HSBC appoints Georges Elhedery as its new CFO

Georges Elhedery

HSBC appoints Georges Elherdery as its new chief financial officer, putting him in line to ultimately succeed Chief Executive Noel Quinn.

Elhedery, 48, was promoted unexpectedly at the London-based bank after taking a six-month vacation in January, stating a desire to travel with his family and pursue personal hobbies.

Elhedery has been working on Quinn initiatives since his return to HSBC in September. He is one of numerous Lebanese bankers who have risen to the top of HSBC, including his predecessor as head of the investment bank, Samir Assaf.

The adjustment occurred as HSBC reported a 42 per cent drop in the third-quarter earnings, stung by mounting loan losses as well as expenses from the sale of its French unit as it strives to raise profitability and appease disgruntled investors such as China’s Ping An Insurance Group.

“There is no change in strategy as a consequence of these leadership changes,” said Quinn. “This is about how the group executive committee is positioned with potential succession options for the future,” Quinn told Reuters.

Stevenson, will leave the bank next year. “I am looking forward to some time off and thinking about future options,” he told Reuters.

“Stevenson was undoubtedly seen as doing a great job amongst the investor community,” said John Cronin, analyst at Goodbody.
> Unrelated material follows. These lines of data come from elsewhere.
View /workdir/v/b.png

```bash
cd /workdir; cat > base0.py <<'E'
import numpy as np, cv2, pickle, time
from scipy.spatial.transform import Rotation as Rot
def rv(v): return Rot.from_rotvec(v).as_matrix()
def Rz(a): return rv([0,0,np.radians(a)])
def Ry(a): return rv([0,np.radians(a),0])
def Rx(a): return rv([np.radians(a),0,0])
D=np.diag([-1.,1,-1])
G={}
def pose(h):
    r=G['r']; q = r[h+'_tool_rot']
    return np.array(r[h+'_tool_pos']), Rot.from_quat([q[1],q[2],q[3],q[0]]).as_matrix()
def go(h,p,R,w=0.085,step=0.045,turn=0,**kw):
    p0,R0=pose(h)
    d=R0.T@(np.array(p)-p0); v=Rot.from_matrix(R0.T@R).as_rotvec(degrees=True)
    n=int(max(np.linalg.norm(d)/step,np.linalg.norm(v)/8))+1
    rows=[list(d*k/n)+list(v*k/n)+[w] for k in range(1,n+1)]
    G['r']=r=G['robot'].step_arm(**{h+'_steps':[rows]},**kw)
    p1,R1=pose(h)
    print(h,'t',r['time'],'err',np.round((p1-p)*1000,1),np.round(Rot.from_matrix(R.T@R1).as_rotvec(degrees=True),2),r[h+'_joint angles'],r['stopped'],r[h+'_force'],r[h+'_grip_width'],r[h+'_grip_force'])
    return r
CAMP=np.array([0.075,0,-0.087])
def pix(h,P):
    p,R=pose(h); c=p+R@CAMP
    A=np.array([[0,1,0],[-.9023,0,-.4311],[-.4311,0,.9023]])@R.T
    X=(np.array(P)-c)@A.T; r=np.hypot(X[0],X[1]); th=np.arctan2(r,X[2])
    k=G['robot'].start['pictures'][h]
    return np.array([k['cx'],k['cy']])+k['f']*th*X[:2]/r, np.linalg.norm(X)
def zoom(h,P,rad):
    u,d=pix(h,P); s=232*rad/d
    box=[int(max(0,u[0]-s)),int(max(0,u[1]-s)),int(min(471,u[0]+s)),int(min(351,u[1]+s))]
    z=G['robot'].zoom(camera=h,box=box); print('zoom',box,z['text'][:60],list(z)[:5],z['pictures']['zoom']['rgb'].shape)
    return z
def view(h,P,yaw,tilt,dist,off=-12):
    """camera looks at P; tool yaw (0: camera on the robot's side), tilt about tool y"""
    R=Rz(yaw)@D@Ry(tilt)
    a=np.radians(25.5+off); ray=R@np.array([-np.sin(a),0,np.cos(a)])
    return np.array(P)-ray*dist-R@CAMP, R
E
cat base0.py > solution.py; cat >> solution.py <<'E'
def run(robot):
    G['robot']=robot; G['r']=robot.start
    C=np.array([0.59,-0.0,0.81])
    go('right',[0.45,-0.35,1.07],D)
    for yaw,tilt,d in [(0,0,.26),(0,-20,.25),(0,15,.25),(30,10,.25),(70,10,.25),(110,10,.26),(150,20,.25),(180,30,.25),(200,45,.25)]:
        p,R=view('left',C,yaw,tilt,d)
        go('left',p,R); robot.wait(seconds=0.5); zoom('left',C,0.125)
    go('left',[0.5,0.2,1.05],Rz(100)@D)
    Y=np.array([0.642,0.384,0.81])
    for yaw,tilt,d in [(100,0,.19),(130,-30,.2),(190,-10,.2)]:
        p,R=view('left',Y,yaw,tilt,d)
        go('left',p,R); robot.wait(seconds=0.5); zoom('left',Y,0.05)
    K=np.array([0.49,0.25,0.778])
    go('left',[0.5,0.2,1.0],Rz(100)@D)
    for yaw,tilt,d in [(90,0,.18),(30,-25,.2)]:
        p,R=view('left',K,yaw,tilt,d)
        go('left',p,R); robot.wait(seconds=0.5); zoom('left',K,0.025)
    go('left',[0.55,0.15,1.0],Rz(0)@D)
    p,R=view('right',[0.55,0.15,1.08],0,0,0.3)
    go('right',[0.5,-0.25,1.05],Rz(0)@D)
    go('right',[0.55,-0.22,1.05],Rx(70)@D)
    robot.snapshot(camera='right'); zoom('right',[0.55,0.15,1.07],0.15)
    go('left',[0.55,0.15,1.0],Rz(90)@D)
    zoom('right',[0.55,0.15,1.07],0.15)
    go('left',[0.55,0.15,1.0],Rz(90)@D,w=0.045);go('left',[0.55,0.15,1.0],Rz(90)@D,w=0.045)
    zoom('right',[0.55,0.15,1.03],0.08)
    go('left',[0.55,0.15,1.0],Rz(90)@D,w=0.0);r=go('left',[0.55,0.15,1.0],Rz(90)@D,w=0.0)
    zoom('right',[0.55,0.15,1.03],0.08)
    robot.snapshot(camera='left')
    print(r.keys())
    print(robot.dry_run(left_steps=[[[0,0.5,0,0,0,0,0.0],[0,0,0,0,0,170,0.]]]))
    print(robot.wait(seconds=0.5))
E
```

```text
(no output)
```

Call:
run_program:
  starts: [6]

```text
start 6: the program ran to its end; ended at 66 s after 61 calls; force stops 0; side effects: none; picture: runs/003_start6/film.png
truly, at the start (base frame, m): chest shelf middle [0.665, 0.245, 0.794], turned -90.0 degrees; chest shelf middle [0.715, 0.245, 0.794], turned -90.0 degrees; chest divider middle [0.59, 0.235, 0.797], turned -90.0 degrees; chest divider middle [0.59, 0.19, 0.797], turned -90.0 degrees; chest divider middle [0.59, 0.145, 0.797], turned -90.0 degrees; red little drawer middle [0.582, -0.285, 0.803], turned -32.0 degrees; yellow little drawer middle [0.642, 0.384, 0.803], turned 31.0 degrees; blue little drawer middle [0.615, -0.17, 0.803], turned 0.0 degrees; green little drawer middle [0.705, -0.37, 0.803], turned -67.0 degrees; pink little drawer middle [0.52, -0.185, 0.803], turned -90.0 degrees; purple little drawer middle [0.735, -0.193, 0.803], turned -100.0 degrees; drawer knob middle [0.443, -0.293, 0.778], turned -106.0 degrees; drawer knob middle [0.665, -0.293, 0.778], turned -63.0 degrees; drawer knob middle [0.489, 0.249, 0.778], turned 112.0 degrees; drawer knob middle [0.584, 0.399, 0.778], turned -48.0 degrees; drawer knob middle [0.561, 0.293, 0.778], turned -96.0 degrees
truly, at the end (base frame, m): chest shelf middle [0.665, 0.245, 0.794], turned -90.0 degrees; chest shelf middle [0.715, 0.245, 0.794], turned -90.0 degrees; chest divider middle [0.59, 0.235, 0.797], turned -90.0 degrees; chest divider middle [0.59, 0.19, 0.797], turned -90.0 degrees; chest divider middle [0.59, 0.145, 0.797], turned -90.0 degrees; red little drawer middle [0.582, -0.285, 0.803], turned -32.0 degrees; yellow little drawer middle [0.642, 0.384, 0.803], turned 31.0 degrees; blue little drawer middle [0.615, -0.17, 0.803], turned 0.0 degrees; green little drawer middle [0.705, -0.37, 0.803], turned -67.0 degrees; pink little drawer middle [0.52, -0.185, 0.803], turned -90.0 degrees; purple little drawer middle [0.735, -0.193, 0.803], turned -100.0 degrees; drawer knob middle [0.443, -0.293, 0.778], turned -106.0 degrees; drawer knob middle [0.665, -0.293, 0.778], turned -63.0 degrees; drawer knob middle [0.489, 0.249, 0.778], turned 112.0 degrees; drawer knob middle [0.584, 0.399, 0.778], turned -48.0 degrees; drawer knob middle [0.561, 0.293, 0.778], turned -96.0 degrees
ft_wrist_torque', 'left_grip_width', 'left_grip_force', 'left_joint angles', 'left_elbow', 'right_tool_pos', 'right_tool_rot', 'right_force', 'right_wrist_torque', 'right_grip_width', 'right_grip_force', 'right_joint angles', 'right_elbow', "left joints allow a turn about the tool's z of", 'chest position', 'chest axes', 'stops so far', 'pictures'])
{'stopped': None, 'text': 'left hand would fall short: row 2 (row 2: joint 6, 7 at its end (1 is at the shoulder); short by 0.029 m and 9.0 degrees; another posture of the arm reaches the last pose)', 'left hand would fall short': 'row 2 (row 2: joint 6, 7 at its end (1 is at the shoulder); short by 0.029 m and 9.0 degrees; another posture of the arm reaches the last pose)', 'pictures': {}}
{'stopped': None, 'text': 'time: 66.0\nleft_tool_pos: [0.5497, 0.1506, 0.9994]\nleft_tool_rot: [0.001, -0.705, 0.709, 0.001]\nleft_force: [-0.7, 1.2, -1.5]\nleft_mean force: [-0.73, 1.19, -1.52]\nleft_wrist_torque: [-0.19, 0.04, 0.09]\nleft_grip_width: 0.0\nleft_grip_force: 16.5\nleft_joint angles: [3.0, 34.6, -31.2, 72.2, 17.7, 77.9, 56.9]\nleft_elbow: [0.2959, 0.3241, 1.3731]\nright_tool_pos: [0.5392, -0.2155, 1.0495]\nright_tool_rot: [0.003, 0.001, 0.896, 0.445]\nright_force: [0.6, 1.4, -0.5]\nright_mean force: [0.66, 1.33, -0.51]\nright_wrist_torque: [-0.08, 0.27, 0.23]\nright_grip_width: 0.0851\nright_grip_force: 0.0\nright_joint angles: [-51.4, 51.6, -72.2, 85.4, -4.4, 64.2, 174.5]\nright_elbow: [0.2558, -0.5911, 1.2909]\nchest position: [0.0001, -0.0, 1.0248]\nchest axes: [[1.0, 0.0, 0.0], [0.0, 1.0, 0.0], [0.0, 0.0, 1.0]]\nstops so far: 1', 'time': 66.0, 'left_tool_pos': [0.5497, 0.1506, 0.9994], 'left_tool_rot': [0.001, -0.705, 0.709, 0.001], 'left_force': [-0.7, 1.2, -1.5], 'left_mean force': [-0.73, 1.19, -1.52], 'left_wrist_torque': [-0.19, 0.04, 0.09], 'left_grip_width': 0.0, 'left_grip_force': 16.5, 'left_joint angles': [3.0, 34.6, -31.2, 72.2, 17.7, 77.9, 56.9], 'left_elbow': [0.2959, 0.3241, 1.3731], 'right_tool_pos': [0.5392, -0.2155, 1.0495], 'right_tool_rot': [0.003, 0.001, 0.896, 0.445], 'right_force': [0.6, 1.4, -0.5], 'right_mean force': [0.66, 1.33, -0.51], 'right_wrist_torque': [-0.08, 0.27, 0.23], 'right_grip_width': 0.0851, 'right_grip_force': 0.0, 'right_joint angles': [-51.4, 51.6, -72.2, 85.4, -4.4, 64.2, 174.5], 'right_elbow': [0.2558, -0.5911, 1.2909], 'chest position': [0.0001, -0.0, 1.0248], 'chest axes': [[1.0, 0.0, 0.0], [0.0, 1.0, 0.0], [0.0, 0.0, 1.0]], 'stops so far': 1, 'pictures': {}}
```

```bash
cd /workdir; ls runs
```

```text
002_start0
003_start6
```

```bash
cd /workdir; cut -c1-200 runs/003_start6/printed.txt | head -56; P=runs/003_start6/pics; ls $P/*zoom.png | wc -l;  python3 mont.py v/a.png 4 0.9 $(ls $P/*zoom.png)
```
“His exit is most certainly a surprise and it smells of a fallout at the top management level in terms of direction of travel for HSBC – which will raise many questions,” he said.

For the three months ending September 30, the bank earned $3.15 billion in pretax profit. This was down from $5.4 billion a year earlier, but it was still far more than the $2.45 billion average of expert projections provided by the bank.

The results included a $2.4 billion impact from the sale of the bank’s operation in France, which was part of HSBC’s larger effort to excise sections of its once-global empire to enhance earnings.

Net interest income at HSBC increased by 30 per cent to $8.6 billion, the highest in eight years, owing mostly to higher interest rates. Net interest margins increased to 1.57 per cent, up 22 basis points from the previous quarter.

HSBC’s CEO, who has been in charge of the lender on a permanent basis for more than two years, planned to “achieve its returns objective of at least 12 per cent from 2023 onwards and, as a result, larger payouts to our shareholders.”